Second, when Casanova discussed QuickTime 6's instant-on streaming feature, he mentioned that you could "scrub" around the timeline of an MPEG-4 video without any buffering at all. So I tried to do this using the keynote stream, playing in QuickTime 6 Pro on a new iMac, but got buffering every time. In fact, the keynote video buffers when you start it up, restart playing after pausing, or try to move the scrub marker. I find it odd that Apple continues to post new content up its Web site--new switcher ads, trailers, and so, that they created using the old Sorenson codec, and not MPEG-4. Why is virtually none of the content Apple creates for its Web site in MPEG-4 format?
Competition is healthy. But, as always, I feel that companies need to be more honest about the capabilities and features of their products. Apple is failing this test miserably right now.
Conclusions
Well,
if you stuck with me this long, it should be obvious
that Windows Media 9 Series is a huge win for consumers,
enterprises and content creators, a full-featured,
end-to-end platform that delivers next generation
digital media capabilities far beyond any technology
offered by the competition. I wholeheartedly recommend
the various tools in the Windows Media 9 Series product
suite, and start to get effusive just thinking about the
various capabilities we now have thanks to these
products. Multi-channel surround sound, true
Hi-Definition quality video, advanced streaming
capabilities, and a new set of Digital Rights Management
(DRM) technologies that will usher in a coming
generation of Internet-based commercial digital media
content are just a few of the many advances we will soon
take for granted on the Windows platform.
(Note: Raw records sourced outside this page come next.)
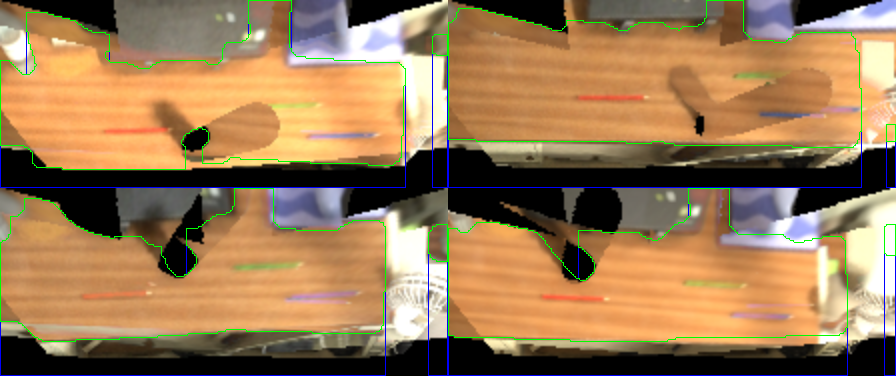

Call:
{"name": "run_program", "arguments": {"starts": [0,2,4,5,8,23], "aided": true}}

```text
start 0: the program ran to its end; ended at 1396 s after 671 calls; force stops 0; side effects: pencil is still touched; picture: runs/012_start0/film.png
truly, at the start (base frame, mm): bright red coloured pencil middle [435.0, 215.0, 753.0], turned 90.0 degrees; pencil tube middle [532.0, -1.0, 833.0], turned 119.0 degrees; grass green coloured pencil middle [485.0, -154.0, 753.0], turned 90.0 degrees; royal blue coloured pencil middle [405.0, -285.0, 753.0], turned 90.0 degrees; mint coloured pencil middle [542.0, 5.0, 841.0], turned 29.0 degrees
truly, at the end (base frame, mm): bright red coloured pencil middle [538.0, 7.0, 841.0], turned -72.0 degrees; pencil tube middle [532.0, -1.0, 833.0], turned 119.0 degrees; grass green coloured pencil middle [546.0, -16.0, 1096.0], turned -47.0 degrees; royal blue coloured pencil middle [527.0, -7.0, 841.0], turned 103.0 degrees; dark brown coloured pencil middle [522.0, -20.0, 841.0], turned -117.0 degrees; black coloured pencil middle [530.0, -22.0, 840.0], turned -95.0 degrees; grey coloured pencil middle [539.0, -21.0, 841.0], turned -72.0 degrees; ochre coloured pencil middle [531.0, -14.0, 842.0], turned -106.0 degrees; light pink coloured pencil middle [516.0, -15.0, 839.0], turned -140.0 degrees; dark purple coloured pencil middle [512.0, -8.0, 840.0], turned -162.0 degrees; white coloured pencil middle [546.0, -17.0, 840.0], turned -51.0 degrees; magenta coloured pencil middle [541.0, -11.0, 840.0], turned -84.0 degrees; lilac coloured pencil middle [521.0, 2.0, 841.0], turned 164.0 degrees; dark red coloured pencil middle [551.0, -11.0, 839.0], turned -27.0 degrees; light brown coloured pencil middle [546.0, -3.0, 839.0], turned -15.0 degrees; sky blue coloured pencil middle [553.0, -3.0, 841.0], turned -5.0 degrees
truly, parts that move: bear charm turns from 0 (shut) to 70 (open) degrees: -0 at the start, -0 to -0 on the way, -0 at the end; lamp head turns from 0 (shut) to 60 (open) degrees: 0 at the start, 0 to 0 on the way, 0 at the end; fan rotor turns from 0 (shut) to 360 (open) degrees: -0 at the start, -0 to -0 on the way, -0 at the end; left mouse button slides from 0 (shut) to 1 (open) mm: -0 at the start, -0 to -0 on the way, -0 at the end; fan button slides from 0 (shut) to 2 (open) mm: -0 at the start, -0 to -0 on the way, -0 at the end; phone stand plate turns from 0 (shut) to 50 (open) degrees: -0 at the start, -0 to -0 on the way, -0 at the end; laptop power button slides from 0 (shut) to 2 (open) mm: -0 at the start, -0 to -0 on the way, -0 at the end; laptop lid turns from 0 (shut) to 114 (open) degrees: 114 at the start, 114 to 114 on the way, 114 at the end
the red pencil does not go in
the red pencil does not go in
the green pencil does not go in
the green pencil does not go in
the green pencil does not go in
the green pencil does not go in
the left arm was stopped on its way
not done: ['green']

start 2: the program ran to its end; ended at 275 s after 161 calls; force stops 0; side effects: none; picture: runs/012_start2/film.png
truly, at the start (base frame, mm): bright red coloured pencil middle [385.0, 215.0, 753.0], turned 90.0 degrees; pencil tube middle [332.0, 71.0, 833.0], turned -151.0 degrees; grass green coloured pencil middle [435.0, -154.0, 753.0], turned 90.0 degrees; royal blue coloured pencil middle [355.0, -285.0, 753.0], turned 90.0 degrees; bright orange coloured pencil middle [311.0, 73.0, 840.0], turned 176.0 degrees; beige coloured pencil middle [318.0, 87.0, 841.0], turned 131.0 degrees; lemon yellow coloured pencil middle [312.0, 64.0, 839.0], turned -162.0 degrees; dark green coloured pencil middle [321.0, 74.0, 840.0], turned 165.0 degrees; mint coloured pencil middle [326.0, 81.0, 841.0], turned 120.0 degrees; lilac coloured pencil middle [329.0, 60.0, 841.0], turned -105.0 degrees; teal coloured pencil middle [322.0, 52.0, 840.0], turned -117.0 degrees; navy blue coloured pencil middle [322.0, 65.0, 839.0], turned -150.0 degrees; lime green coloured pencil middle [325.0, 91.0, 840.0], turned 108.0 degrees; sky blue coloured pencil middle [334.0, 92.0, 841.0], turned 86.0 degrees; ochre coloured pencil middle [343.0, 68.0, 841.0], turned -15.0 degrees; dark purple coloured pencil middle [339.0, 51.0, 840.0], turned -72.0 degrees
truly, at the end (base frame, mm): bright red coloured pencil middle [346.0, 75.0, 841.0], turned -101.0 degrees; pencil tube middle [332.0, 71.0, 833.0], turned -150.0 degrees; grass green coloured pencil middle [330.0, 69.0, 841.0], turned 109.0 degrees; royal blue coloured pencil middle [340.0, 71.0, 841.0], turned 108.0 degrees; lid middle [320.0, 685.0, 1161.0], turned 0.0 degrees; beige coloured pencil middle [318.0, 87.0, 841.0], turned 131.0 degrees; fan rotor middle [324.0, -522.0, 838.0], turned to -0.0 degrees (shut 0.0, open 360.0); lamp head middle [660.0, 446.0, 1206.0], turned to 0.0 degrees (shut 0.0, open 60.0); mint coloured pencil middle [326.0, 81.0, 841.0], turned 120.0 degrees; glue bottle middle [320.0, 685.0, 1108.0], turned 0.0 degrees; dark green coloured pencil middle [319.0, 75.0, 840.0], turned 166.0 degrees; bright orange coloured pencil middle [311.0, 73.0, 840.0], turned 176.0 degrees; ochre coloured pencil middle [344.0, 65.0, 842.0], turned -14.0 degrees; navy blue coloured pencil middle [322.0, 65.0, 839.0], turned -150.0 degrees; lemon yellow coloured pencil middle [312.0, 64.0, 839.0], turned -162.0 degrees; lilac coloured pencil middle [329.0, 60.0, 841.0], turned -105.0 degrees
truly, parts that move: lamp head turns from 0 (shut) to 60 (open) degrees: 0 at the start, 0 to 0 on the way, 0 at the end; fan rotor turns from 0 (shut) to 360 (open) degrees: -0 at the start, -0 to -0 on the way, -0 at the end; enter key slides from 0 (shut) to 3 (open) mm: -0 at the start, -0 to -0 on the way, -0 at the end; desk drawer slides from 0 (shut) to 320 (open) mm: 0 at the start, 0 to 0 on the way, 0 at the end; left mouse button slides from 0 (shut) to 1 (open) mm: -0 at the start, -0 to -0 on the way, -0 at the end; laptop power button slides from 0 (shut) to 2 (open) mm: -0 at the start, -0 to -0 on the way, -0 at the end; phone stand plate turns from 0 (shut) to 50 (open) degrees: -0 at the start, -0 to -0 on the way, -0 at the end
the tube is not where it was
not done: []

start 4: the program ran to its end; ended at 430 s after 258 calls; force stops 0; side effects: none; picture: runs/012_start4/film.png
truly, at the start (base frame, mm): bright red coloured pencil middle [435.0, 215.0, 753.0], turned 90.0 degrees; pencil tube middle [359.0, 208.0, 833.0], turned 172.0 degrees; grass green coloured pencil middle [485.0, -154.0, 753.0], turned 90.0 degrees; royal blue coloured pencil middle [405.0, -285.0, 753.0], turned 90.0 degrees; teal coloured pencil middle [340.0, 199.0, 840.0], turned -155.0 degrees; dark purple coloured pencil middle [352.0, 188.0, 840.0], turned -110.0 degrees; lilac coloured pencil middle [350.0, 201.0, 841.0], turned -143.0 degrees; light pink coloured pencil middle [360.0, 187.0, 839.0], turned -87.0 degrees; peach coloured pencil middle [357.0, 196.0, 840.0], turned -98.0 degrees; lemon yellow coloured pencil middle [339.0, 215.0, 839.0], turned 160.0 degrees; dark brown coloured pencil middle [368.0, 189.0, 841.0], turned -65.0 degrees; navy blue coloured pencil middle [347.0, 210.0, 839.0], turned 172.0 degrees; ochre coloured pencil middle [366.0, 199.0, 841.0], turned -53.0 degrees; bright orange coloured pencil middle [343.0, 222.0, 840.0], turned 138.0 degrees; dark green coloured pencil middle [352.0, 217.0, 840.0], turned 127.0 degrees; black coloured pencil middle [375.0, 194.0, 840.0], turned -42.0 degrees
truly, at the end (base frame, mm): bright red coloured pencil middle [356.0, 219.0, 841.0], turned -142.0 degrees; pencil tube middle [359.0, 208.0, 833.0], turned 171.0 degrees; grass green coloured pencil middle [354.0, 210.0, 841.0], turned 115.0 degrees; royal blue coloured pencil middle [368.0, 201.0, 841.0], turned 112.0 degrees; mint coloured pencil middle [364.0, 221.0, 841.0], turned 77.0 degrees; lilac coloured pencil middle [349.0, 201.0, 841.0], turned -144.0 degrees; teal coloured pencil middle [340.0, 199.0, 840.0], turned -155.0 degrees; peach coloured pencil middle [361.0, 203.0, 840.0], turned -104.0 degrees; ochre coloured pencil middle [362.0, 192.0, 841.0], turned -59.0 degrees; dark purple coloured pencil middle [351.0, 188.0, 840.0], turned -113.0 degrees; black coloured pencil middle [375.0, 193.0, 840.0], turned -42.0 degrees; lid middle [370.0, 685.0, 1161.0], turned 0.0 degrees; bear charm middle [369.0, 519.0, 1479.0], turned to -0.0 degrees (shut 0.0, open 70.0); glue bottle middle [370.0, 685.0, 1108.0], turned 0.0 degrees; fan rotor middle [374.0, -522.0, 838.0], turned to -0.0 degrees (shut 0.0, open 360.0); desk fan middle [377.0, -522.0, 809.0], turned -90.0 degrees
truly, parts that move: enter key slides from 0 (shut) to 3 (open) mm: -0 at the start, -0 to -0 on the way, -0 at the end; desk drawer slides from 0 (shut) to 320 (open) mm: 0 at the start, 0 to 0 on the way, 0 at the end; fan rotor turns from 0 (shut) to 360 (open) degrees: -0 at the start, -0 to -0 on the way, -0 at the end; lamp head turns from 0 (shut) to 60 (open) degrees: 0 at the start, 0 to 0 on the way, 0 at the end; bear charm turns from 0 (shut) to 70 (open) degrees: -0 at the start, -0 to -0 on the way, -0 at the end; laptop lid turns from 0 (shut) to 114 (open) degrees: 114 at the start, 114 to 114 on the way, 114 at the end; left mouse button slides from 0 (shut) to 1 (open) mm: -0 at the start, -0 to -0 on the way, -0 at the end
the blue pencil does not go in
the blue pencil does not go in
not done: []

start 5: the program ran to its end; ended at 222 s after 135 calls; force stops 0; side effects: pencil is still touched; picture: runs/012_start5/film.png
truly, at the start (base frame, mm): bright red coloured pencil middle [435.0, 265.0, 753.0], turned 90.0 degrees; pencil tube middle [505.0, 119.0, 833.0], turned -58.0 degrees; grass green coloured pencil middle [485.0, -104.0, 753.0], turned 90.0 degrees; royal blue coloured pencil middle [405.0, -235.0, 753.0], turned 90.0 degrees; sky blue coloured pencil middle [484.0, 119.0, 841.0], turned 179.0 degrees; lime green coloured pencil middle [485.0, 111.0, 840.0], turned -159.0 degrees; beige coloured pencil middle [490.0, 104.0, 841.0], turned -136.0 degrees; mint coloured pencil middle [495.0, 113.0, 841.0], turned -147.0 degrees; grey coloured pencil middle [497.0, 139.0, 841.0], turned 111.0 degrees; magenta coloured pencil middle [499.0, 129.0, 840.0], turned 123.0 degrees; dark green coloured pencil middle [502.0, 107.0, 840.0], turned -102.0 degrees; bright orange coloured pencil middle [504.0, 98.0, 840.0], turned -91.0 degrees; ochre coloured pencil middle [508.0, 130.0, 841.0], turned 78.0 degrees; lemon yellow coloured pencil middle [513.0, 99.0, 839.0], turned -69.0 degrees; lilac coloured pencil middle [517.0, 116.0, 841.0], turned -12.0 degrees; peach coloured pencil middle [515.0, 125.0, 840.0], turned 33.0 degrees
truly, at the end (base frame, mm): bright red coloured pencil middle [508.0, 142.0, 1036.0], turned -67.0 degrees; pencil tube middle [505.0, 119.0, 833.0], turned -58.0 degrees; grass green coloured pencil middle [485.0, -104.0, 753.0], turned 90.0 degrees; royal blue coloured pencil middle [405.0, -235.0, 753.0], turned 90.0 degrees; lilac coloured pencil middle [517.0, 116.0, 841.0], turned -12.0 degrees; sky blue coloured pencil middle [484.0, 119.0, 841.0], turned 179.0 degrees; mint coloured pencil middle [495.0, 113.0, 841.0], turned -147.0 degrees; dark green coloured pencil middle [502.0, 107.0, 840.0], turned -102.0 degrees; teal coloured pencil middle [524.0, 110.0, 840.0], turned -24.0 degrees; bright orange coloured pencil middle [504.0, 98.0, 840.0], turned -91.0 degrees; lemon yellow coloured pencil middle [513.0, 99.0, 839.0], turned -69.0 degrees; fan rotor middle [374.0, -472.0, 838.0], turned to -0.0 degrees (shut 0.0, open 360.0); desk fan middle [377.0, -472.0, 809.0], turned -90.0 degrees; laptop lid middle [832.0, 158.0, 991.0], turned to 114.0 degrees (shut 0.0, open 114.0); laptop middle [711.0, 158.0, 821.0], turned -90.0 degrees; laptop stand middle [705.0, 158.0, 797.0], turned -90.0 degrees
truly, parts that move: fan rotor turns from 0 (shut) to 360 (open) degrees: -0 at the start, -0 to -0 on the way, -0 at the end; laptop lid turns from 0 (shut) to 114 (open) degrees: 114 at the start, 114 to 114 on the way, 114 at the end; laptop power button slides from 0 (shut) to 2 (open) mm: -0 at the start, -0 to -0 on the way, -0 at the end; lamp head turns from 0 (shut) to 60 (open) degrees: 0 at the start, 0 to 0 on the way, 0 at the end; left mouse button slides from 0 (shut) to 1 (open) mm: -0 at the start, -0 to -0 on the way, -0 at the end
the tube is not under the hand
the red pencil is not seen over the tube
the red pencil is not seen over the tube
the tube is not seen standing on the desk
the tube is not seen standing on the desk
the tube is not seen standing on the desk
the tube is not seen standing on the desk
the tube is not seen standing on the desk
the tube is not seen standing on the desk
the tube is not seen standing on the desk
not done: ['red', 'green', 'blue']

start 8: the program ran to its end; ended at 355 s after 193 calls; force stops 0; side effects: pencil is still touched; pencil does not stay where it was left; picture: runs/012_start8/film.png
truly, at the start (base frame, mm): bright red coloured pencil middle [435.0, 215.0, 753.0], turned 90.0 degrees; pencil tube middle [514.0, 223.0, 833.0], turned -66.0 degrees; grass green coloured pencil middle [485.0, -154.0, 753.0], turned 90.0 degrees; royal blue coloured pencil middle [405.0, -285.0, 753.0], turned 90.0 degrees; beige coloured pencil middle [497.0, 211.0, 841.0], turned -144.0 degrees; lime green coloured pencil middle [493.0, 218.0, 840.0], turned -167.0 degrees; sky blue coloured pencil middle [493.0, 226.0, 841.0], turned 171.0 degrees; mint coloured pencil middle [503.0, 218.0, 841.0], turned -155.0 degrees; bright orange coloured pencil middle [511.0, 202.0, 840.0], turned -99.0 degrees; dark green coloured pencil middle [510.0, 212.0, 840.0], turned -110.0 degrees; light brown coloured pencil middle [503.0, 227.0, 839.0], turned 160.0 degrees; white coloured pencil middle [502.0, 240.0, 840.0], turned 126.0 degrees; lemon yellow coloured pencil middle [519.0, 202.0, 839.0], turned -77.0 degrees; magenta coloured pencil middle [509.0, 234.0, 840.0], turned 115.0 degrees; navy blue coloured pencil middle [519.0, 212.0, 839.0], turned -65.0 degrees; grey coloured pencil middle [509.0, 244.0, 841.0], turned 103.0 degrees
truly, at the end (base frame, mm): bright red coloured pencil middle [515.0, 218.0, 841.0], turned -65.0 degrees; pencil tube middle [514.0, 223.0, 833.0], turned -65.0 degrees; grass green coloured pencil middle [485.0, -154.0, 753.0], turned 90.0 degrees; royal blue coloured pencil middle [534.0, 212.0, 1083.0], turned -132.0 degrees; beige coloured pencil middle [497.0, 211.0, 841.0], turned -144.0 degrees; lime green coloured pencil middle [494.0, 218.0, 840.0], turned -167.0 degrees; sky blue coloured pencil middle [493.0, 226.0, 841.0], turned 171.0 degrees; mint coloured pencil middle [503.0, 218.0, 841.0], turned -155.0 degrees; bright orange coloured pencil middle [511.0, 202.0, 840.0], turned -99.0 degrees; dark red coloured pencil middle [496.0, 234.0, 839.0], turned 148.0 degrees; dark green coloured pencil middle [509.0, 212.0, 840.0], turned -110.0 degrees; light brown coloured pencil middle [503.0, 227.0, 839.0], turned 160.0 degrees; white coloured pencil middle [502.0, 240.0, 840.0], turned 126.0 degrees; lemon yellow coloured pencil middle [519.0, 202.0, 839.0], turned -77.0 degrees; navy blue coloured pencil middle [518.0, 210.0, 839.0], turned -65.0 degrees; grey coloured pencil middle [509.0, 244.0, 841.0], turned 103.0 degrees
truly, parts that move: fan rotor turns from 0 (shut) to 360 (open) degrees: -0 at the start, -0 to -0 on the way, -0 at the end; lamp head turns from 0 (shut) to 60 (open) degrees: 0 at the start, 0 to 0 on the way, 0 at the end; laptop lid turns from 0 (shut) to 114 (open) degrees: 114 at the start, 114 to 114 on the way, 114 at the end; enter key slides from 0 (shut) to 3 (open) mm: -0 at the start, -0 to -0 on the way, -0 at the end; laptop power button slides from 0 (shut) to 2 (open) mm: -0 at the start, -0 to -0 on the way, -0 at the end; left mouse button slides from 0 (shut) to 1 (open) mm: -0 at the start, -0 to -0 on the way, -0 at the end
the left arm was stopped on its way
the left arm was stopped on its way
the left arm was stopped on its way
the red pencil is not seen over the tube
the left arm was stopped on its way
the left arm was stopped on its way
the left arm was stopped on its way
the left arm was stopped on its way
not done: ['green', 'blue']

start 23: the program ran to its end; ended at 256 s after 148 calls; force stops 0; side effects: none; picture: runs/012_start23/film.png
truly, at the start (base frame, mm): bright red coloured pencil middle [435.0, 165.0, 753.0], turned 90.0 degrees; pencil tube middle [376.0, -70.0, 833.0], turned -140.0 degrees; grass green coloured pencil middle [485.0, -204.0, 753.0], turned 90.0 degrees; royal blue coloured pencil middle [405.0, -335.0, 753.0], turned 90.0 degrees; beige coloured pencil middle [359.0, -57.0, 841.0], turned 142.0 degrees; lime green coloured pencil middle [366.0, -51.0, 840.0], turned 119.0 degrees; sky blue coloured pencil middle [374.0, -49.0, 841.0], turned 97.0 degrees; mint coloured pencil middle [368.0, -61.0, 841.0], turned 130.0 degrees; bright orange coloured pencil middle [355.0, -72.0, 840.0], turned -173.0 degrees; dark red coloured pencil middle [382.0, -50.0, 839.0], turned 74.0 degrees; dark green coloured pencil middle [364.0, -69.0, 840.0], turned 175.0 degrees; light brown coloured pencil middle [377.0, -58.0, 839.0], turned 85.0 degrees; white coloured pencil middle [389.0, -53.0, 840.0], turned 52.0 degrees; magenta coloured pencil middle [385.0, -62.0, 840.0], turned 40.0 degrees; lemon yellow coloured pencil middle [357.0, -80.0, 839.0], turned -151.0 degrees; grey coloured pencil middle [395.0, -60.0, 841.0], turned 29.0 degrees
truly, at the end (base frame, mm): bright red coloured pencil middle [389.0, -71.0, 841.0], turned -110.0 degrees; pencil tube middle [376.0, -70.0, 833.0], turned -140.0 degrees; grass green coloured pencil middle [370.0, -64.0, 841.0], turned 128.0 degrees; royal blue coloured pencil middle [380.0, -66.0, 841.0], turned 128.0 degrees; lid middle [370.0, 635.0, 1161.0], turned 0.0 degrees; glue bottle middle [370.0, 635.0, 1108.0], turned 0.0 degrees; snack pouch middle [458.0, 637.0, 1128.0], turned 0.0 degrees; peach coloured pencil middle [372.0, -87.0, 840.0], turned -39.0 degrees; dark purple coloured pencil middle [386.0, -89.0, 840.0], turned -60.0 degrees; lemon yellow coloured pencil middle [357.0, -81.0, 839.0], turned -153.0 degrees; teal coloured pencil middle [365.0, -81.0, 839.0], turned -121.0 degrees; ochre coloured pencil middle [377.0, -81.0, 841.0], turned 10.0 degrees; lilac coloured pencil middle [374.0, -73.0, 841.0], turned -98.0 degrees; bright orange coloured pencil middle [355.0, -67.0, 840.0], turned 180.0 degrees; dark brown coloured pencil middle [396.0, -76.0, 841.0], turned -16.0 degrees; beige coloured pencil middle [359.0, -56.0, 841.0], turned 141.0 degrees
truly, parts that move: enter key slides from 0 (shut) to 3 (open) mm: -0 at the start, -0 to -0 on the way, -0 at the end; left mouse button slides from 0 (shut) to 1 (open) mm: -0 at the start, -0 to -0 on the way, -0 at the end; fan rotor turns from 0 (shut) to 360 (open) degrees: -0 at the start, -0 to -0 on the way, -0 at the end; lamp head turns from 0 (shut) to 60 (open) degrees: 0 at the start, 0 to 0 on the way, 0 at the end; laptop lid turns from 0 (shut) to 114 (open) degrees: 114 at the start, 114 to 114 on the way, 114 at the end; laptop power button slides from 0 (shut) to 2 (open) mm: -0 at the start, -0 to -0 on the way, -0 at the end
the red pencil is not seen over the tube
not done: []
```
And bravo to the Windows Digital Media Division at
Microsoft for getting me reenergized about technology.
Sometimes, as I slog through daily life, I lose sight of
the reasons I became part of this industry and the
things that made me giddy as a child, long ago, about
computers and software. Windows Media 9 Series brings it
all back in a rush: It's fun, and it's exciting. Spread
the word: Computing just got much better.